可進了包廂後,她知道了,因為其中有一個,可太熟了。
何喬。
「哎呦,又胡了,阿姨們,求放過啊。」
何喬少了辦公室里的幾分女強人姿勢,多了幾分生活氣息。
麗娜睜大了雙眼,她還從沒看過自己家總裁這麼不修邊幅的一面。
「宋梔,你來啦。」何喬朝著她打招呼。
宋梔在想,真的何喬叫她來的?
用得著這麼大周章,公司已經抬頭不見低頭見了,何必呢。
「介紹一下,這是上京秦家的孫女,秦時月,來港城玩幾天,這位是我的隨行翻譯官,也是秦小姐的朋友,宋梔,另外一位是我公司的得力幹將麗娜。」
何喬一一介紹。
秦時月和宋梔面上不顯緊張,麗娜完全石化了。
老闆親自介紹自己,祖宗燒高香了?
「喬喬,這怎麼什麼人都往這裡帶啊,讓她們在樓下待著就行了。
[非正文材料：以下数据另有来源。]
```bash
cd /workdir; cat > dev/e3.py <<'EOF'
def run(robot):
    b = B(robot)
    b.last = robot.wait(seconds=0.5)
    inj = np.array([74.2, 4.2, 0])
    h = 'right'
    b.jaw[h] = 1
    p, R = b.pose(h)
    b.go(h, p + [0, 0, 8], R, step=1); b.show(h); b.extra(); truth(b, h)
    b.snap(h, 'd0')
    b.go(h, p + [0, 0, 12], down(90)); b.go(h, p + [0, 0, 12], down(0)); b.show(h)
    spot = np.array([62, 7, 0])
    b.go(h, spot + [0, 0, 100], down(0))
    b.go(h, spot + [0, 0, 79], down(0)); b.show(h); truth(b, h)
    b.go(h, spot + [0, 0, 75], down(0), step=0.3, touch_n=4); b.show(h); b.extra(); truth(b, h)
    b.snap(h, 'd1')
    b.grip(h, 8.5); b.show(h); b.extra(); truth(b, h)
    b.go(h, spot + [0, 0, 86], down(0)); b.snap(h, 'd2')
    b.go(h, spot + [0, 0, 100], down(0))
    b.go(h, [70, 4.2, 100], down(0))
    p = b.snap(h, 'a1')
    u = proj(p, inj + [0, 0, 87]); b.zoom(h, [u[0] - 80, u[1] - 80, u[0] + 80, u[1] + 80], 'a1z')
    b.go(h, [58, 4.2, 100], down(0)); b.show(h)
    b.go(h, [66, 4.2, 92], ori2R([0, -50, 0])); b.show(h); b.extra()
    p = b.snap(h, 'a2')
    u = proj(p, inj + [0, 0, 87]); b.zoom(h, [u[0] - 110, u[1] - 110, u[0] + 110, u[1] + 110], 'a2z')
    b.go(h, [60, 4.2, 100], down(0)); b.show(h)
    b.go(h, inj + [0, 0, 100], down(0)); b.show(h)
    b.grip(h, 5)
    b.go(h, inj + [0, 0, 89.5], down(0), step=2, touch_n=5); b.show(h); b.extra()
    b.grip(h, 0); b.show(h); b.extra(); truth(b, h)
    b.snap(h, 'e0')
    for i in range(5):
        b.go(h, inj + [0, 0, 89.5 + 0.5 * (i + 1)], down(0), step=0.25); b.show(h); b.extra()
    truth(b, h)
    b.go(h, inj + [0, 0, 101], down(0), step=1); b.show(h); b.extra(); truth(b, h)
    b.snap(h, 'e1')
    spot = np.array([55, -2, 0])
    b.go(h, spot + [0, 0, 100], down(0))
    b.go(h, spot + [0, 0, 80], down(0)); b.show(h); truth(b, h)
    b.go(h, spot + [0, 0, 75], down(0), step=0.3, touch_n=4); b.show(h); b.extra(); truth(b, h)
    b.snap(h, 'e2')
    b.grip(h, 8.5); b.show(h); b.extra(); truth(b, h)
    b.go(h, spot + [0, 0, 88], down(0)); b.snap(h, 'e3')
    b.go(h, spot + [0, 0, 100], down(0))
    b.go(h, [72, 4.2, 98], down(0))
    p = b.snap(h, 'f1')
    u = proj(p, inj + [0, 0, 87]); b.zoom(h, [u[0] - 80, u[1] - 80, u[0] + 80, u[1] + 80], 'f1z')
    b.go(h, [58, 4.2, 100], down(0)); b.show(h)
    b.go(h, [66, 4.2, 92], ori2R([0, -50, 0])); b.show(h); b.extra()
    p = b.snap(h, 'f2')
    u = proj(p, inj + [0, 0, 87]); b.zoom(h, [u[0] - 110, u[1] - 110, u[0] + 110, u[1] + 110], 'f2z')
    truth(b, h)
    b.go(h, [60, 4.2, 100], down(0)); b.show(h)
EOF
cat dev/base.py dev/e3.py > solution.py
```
」有個貴婦開了口。
何喬笑容不變。
「張姨教訓的是,要不你們三先下去等我?」何喬道。
秦時月一臉懵逼,這是來幹啥呢。
找羞辱嗎?
而宋梔卻明白,這絕不是這麼簡單的過場。
忽而,一道慵懶又愉悅的聲音響起。
「人留下來吧,喬喬今天手氣這麼差,不如換個人,那個丫頭,你過來,陪我玩兩把。」
纖纖細指指著宋梔。
宋梔看向那位貴婦,眉眼帶笑,保養的很好,重點是這幅皮囊。
她一怔。
假的吧。
不可能的吧。
「宋梔,過來,姚姨的面子,可不是誰都給的。」何喬開口,原本那趕人的張太太,臉都白了。
宋梔動了動唇。
「不會?」那貴婦露出惋惜的模樣。
宋梔汗顏,走近,落座。
三牌,炸局了。
原因是,宋梔把大牌胡了個遍。
秦時月低著頭,嘴都成魚嘴了。
她姐妹宋梔是誰啊,聽宋爺爺說那是三歲就會打馬吊的神童啊!如果不是宋梔對起牌不感興趣,當個麻將非遺傳承人,那是一點問題沒有的!